Душевное
Эх, было ведь раньше время:
Сядешь за стол, с ручкой, с листком,
Вынешь душу из клетки, как бремя,
И, расплескавши на стол,
Берешь ее, эту жижу из чувств,
Бережно, нежно, как родного младенца,
И аккуратно, без лишних красок буйств
Выделываешь из слов, из букв
Ее новое тельце.
Сейчас же что – сел, взял листок, клеть открыл.
Душу вынуть оттуда стараешься,
Кажется, что не можешь, что нет больше сил,
И из клети нехотя вынимается
Какое-то странное, вроде бы, «борщ».
И еще что-то, кажется матом.
И сидишь, ваяешь нелепых слов корч,
А в конце, чтоб для рифмы – «фатум!»
Ведь нельзя так. Нельзя! Душу взял
Распростер на руках и подставил.
На растерзанье.
Надеждам, любовям всяким там
Бессмысленным.
Глупым метаниям.
Зря из клети ее доставал, всякий раз,
Когда было желание.
Не жалел.
Ни о том, что достал, ни о том,
Что делился ей с каждым: здоровым и раненым.

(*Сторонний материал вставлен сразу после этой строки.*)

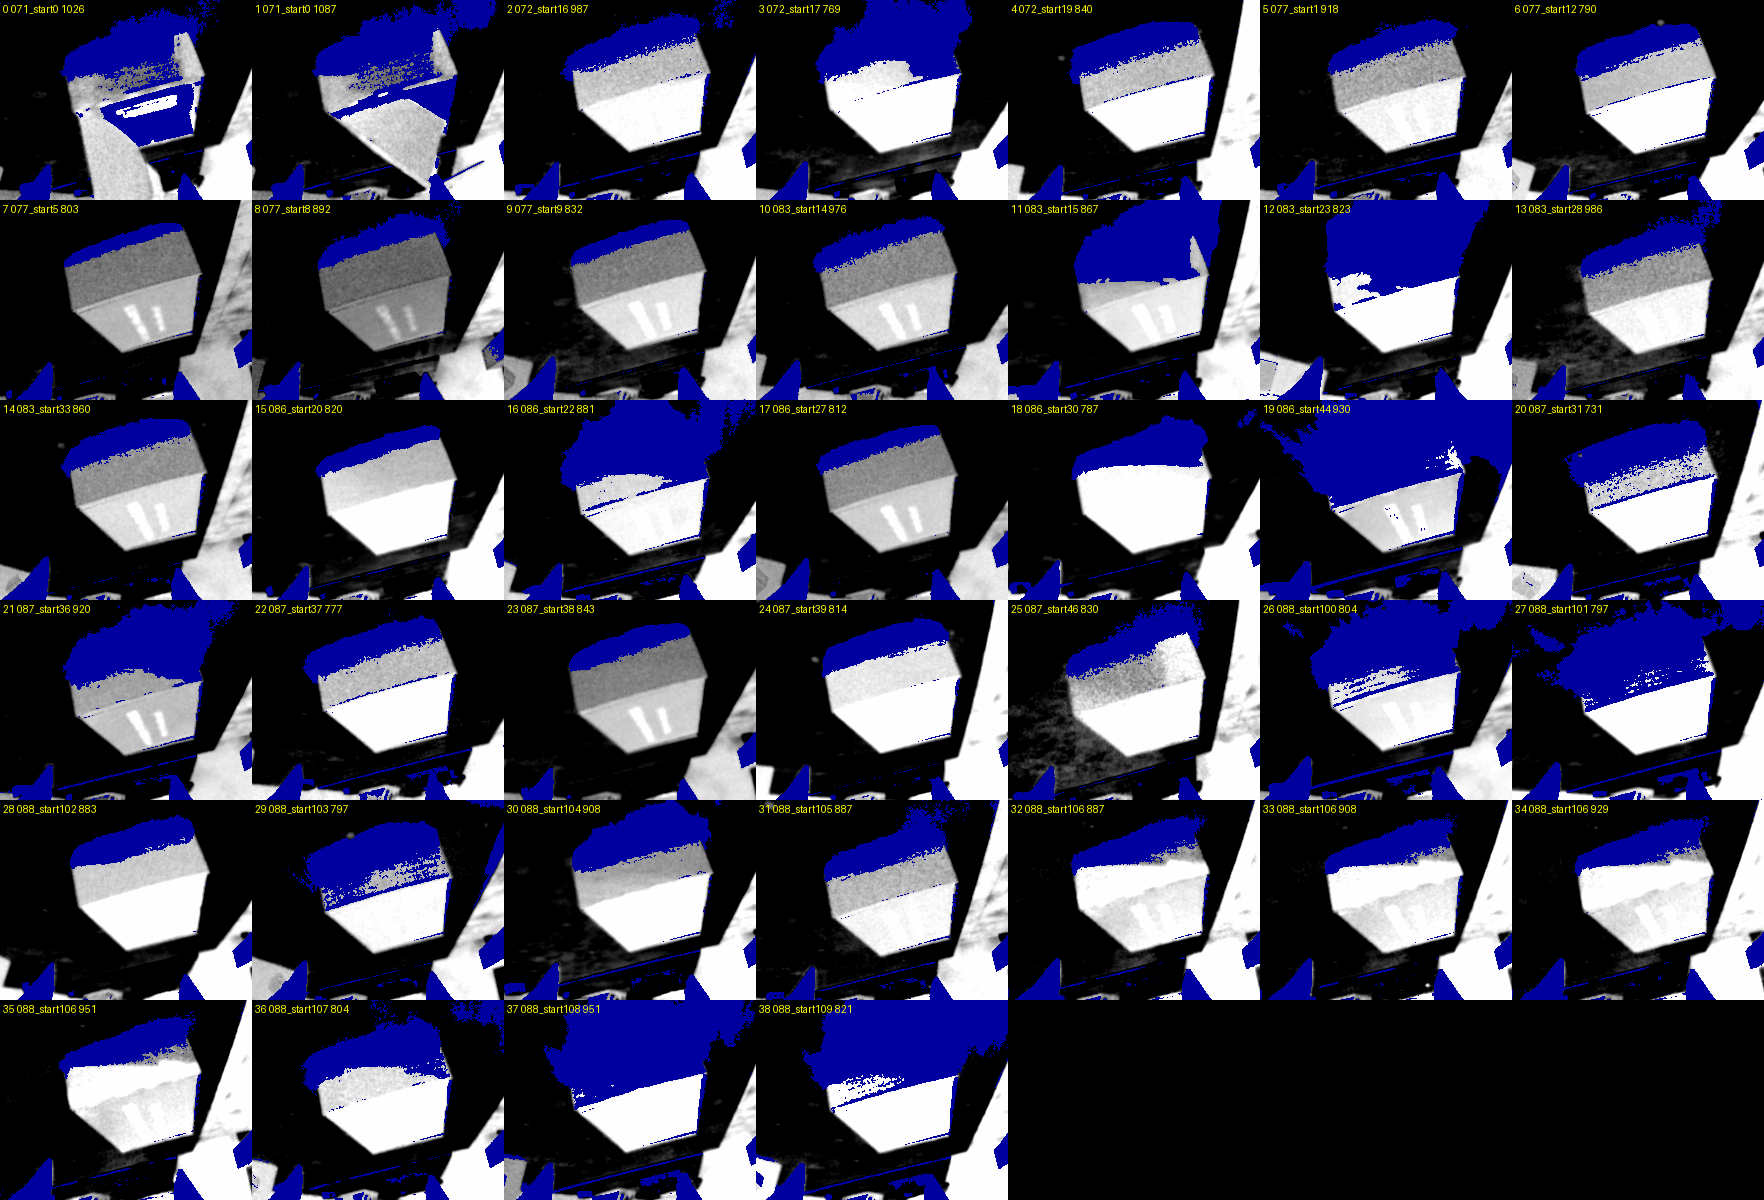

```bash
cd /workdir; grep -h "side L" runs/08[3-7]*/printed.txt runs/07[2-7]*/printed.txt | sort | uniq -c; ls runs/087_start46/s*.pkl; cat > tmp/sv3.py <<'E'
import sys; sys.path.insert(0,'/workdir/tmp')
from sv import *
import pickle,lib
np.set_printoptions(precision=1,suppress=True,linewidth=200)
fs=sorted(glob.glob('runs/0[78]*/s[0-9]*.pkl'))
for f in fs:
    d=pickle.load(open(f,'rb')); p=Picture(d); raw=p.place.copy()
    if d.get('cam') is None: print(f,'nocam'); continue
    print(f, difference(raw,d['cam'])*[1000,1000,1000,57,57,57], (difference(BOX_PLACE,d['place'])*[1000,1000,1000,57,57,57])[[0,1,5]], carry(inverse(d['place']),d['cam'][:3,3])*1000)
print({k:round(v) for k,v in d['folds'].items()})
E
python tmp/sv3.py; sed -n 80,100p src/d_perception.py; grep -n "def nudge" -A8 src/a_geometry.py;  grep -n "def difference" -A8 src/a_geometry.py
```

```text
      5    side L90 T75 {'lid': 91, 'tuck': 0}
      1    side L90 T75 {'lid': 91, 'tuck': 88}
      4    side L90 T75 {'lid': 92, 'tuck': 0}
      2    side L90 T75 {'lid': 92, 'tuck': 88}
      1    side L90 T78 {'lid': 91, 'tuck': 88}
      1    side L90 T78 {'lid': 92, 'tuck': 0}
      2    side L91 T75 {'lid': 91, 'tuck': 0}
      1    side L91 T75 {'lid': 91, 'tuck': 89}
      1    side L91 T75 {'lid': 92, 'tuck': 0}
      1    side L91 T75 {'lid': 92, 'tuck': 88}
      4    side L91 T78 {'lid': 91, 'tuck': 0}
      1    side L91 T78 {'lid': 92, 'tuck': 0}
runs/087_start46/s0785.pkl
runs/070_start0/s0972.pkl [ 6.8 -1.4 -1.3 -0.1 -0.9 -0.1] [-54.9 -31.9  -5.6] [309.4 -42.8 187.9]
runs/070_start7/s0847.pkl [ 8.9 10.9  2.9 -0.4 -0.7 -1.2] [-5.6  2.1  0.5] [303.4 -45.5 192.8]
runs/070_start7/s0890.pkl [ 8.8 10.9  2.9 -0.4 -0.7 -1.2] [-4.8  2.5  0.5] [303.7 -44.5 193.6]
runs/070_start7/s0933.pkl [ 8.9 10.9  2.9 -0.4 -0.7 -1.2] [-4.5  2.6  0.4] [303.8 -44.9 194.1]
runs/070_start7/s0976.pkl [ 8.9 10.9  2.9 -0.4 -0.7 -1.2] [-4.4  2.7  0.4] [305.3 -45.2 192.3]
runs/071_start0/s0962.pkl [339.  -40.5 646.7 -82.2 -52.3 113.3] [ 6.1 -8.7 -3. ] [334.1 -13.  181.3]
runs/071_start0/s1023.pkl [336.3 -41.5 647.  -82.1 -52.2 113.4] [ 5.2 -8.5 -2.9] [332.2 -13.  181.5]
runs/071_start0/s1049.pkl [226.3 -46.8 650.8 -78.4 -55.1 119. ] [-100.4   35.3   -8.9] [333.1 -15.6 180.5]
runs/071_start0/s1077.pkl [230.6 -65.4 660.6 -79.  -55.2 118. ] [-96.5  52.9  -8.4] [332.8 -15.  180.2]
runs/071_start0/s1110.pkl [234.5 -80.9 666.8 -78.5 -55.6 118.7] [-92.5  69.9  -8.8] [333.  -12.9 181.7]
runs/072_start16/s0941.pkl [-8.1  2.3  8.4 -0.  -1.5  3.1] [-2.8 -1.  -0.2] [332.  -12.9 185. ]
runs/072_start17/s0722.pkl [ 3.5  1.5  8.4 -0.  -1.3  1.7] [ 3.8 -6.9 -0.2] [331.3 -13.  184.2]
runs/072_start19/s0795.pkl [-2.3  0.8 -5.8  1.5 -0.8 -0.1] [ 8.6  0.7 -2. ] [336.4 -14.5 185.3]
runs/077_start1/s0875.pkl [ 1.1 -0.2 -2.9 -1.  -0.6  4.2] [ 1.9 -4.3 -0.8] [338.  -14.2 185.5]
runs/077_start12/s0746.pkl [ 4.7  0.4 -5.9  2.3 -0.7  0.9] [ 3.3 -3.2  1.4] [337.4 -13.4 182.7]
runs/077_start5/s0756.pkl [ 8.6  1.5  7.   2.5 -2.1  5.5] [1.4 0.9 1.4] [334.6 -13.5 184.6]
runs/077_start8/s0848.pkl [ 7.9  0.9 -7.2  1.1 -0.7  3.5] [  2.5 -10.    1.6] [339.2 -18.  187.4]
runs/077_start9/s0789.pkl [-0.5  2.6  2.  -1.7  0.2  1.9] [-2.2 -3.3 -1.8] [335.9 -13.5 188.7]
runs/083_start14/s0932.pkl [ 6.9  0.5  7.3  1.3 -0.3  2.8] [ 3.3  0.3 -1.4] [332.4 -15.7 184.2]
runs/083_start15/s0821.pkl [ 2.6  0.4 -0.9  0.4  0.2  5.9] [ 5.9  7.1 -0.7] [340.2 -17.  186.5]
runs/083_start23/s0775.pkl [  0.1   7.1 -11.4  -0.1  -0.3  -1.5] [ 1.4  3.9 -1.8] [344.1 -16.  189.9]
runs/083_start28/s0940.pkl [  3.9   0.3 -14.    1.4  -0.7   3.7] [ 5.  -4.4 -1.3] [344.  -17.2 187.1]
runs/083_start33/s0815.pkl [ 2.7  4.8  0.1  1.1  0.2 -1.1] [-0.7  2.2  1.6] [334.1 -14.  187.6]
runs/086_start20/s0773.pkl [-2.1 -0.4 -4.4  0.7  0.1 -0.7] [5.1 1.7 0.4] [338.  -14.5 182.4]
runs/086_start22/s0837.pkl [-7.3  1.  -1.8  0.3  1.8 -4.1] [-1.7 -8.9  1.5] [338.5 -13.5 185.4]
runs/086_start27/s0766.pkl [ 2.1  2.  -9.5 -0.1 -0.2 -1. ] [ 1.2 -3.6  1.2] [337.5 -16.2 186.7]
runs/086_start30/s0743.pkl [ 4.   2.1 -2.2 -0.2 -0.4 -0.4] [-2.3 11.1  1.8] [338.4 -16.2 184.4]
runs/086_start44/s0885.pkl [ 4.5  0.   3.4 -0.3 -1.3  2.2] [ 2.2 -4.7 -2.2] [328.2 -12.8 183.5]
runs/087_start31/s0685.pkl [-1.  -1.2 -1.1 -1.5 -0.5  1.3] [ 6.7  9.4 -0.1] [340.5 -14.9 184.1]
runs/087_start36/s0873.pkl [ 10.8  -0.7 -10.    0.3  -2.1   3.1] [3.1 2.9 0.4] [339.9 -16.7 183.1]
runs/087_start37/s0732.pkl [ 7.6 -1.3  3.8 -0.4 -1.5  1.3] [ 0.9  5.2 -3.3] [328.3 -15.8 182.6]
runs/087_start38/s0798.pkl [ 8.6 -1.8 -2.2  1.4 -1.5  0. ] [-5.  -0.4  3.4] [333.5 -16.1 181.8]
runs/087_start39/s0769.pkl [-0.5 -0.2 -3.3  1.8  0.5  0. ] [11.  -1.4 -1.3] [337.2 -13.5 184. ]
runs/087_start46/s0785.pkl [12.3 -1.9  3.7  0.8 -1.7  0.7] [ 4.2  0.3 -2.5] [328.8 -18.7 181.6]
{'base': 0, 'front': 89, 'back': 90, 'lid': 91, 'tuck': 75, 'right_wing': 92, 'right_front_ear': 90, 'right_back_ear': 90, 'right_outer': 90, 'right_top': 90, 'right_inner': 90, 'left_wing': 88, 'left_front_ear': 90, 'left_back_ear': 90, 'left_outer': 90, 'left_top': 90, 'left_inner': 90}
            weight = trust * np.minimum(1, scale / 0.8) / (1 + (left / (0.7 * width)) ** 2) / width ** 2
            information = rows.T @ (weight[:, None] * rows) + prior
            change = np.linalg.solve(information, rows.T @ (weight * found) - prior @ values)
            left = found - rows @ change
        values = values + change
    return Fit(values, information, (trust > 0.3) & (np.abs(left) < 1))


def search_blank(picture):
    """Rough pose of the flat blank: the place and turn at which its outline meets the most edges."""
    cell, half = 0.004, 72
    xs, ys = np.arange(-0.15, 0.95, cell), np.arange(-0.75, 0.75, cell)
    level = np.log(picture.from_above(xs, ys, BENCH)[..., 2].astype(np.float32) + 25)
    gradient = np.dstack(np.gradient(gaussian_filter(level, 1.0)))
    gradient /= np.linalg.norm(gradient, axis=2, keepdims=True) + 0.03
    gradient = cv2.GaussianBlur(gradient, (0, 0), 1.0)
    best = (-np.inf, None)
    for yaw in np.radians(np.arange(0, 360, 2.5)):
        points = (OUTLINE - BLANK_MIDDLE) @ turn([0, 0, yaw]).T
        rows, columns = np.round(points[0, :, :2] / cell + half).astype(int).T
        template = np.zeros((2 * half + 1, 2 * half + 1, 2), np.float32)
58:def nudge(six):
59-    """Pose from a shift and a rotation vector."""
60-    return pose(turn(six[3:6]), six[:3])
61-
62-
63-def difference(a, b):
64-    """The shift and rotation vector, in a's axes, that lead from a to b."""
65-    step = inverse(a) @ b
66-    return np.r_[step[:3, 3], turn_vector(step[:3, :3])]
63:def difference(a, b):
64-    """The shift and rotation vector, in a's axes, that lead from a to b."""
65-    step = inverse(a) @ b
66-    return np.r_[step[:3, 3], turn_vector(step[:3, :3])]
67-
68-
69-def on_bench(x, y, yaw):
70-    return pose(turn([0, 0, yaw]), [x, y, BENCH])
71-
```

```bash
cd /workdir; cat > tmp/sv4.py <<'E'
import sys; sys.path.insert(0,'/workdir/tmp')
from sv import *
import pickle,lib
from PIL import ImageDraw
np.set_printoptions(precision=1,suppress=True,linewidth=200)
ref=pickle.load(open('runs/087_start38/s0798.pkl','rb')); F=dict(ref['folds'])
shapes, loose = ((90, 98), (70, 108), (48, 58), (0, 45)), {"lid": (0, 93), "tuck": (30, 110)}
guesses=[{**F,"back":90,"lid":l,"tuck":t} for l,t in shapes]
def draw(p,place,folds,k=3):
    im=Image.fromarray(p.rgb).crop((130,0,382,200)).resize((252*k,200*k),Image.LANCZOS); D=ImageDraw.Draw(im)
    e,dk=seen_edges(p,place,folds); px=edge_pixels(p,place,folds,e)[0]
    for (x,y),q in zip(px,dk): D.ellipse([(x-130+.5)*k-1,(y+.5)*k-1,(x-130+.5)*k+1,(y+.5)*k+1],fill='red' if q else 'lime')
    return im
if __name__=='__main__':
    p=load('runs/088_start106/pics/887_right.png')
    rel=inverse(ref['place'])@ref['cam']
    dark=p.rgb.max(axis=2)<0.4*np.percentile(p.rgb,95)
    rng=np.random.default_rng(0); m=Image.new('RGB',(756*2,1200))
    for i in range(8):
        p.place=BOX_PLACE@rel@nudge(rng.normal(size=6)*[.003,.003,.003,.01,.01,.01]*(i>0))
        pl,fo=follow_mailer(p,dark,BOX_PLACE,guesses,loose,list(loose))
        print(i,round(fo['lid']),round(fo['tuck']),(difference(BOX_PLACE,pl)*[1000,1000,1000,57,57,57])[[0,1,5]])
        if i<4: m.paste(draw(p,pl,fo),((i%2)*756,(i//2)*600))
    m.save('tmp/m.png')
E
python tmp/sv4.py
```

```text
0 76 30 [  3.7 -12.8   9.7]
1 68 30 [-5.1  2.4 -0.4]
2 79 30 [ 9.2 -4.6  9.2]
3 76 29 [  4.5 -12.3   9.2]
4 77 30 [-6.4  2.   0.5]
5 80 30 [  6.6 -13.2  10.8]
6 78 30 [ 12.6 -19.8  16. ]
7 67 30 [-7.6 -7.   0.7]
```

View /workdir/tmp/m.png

Тем немножко отдал, этим больше, одной –
Почти всю, без остатка.
Не жалко!
Да и душенька все из клети рвалась
И металась,
Все на свободу бежала.
Выпустил, всю раздал.
Изранили.
Растерзали.
Клочья летели так – сам видал!
Да и в округе многие видали.
Видали, как сильней всех глумилась та,
Которой больше всех дали?
Да за такие «танцы на костях»,
Я б подобных удостаивал медали!
Ничего. Походил вокруг, пособирал
Осколки души, кусочки, крошечки.
В клеть несчастную вернул, приласкал,
И, как ребеночка, откармливал с ложечки.
Когда болела, просыпался по ночам,
Убаюкивал. Успокаивал.
А потом, засыпая, от боли сам мычал.
Но обид уже ни на кого не утаивал.
И однажды она ожила. Вновь.
Крылья расправила.
* * *
Наступит ведь скоро время:
За стол сядешь, с ручкой, с листком,
Вынешь вновь душу из клетки, как бремя,
И, расплескавши на стол,
Возьмешь ее, эту жижу из чувств,
Бережно, нежно, как родного младенца,
И аккуратно, без лишних красок буйств
Выделаешь из слов для нее новое тельце.